Según el informe de la Oficina de Control de Activos Extranjeros (OFAC) del Departamento del Tesoro, el total de activos cubanos secuestrados en Estados Unidos se estimaba en 268,3 millones de dólares.
  

Tales fondos correspondían a depósitos del Banco Nacional de Cuba y de una empresa de Telecomunicaciones de la Isla, por el pago de servicios a llamadas de larga distancia.
  

Pero desde mediados de los años ’90 del pasado siglo Washington comenzó a utilizar el dinero que legalmente pertenece al Estado cubano para financiar al negocio de la contrarrevolución y el terrorismo.
  

La paradoja es tal que las leyes antiterroristas de Estados Unidos son bien duras contra el secuestro de aviones (recuérdese el modus operandi de los atentados a las Torres Gemelas), pero la justicia y el gobierno otorgaron órdenes de incautación y subasta a tres aeronaves cubanas (AN-2, DC-3 y AN-24), secuestradas respectivamente el 11 de noviembre del 2002, el 19 de marzo del 2003 y el 31 de marzo del propio año.
  

Estas acciones contaron con la complicidad del gobierno de Bush, que tenía autoridad legal para anular las órdenes de retención de los aviones (emitidas por jueces de la Florida) para retornarlos a La Habana, pero no hizo nada para impedir se consumara el robo.
  

Pero no fue el último.

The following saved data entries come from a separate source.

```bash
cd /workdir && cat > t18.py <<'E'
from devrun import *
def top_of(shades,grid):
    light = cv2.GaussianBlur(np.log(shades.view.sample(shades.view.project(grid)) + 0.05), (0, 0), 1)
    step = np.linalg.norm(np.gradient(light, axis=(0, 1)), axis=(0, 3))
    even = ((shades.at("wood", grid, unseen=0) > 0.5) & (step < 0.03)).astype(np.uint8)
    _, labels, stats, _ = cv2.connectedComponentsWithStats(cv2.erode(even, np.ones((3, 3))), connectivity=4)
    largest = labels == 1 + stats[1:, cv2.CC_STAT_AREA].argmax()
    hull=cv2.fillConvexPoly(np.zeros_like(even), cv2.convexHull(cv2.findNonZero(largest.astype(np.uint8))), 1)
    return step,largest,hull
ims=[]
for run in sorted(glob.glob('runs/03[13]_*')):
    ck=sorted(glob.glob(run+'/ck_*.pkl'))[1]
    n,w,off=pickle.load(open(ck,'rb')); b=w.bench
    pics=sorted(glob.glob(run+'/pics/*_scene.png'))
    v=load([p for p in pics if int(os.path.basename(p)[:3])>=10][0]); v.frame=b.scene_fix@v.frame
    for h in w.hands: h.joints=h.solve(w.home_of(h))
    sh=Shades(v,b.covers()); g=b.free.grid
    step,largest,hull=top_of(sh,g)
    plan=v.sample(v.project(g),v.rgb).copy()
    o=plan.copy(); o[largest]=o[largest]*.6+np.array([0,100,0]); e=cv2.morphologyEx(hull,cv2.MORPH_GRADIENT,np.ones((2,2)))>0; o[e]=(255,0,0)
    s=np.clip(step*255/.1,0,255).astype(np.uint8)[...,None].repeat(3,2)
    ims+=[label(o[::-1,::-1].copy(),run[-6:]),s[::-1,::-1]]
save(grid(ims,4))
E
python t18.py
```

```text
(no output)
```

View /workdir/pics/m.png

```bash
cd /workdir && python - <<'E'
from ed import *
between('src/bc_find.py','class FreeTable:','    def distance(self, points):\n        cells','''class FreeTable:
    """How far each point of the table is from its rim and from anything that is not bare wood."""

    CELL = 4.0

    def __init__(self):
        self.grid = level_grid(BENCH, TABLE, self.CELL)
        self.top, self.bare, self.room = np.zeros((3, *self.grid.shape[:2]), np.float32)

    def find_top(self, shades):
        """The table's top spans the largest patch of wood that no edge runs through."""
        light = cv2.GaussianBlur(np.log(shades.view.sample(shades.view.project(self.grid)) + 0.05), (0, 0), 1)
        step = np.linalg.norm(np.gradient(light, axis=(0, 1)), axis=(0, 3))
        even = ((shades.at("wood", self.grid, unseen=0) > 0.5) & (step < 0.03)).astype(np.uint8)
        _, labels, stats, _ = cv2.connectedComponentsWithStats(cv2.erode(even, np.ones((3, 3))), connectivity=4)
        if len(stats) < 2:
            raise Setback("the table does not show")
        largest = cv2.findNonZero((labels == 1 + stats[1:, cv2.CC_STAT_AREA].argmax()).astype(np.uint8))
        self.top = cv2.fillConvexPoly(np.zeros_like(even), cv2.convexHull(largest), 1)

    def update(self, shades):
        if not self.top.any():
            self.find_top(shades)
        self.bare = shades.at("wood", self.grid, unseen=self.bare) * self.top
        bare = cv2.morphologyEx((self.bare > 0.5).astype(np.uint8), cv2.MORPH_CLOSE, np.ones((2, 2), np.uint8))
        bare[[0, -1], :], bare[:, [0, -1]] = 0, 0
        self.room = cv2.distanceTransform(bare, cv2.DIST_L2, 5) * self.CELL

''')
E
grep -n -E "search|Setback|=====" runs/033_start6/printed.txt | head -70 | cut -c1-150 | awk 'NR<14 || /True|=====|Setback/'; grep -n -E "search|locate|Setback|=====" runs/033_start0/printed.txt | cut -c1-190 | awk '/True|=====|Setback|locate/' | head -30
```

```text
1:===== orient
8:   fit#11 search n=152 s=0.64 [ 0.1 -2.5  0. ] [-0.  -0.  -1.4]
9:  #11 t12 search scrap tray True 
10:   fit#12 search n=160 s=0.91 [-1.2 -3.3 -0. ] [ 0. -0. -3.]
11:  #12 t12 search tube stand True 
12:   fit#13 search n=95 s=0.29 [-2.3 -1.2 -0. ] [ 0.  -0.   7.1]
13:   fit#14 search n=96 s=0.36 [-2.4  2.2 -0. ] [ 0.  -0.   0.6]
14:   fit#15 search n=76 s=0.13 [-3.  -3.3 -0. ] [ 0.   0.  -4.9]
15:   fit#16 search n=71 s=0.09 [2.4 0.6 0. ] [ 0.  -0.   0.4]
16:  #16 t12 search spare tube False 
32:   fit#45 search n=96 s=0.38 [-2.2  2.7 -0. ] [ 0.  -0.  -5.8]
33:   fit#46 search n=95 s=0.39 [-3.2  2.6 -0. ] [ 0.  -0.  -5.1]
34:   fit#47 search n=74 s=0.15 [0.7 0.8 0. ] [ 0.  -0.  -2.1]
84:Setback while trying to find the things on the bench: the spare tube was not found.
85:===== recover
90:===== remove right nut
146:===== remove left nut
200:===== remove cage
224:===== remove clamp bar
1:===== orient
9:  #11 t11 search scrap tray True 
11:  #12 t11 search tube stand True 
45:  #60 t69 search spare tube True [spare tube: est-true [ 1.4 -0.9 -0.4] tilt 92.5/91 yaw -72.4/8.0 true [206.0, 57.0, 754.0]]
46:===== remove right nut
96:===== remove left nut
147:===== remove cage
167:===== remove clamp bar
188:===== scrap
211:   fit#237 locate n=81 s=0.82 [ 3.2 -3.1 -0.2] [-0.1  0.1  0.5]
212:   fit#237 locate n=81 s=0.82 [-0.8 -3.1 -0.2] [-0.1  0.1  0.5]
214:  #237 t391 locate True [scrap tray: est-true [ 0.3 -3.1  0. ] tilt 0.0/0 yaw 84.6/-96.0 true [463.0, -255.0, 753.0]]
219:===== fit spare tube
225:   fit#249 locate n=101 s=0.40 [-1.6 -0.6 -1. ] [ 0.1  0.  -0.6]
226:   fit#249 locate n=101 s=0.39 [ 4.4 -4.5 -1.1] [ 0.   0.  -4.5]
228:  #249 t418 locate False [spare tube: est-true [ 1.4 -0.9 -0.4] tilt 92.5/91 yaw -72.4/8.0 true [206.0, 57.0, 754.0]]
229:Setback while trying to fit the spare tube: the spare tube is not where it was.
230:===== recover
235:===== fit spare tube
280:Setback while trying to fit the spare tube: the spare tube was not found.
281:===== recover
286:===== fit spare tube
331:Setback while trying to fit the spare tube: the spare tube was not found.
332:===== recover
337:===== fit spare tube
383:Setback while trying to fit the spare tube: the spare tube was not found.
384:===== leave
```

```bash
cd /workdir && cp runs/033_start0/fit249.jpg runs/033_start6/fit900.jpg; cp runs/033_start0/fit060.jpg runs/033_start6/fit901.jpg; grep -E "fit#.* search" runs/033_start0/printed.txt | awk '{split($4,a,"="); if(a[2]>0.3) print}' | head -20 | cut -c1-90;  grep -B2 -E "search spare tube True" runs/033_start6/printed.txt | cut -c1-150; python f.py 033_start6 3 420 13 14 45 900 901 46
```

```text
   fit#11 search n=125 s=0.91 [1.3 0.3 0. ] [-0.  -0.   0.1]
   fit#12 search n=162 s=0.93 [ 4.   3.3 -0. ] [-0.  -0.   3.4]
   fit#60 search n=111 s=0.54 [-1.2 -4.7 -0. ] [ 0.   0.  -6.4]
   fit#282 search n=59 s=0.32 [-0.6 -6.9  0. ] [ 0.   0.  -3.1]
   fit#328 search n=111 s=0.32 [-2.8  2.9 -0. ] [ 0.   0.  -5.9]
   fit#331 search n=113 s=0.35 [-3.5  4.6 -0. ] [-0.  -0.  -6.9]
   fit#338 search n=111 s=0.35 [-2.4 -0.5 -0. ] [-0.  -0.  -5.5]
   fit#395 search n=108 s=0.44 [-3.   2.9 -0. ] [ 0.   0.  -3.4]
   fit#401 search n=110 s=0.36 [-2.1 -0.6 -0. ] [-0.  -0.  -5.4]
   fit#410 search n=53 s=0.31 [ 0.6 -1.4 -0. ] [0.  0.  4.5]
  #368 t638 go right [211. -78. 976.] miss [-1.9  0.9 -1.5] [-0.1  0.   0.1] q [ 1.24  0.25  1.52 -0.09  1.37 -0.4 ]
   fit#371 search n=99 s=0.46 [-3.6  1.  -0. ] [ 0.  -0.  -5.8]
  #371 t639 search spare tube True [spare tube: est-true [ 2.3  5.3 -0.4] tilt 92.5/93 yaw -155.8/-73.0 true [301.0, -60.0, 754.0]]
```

El 27 de noviembre del pasado año, poco más de 72 millones de dólares de los fondos congelados de Cuba fueron transferidos como compensación a los familiares de dos ciudadanos norteños que perdieron la vida cuando participaban en acciones armadas contra la Isla en los primeros años de la Revolución.
  

Otros que aspiran a repartirse el botín incautado por Washington son los mercenarios que de uno y otro lados del Estrecho de la Florida hacen de la contrarrevolución un pingüe negocio.
  

Como resultado del hurto continuado, la mayoría de los fondos de entidades del Estado cubano retenidos en bancos de Estados Unidos prácticamente se han extinguido. Así, quedan también en la estacada las alrededor de 6 000 empresas estadounidenses registradas al calor de la agresión a Cuba, como interesadas en recibir indemnización por actos de nacionalización.
  

Ya en el pasado, el gobierno norteamericano impidió cualquier arreglo entre las partes, con lo que añadió nuevos obstáculos a una futura normalización de relaciones, en la que La Habana deberá ser resarcida por el robo de sus activos financieros.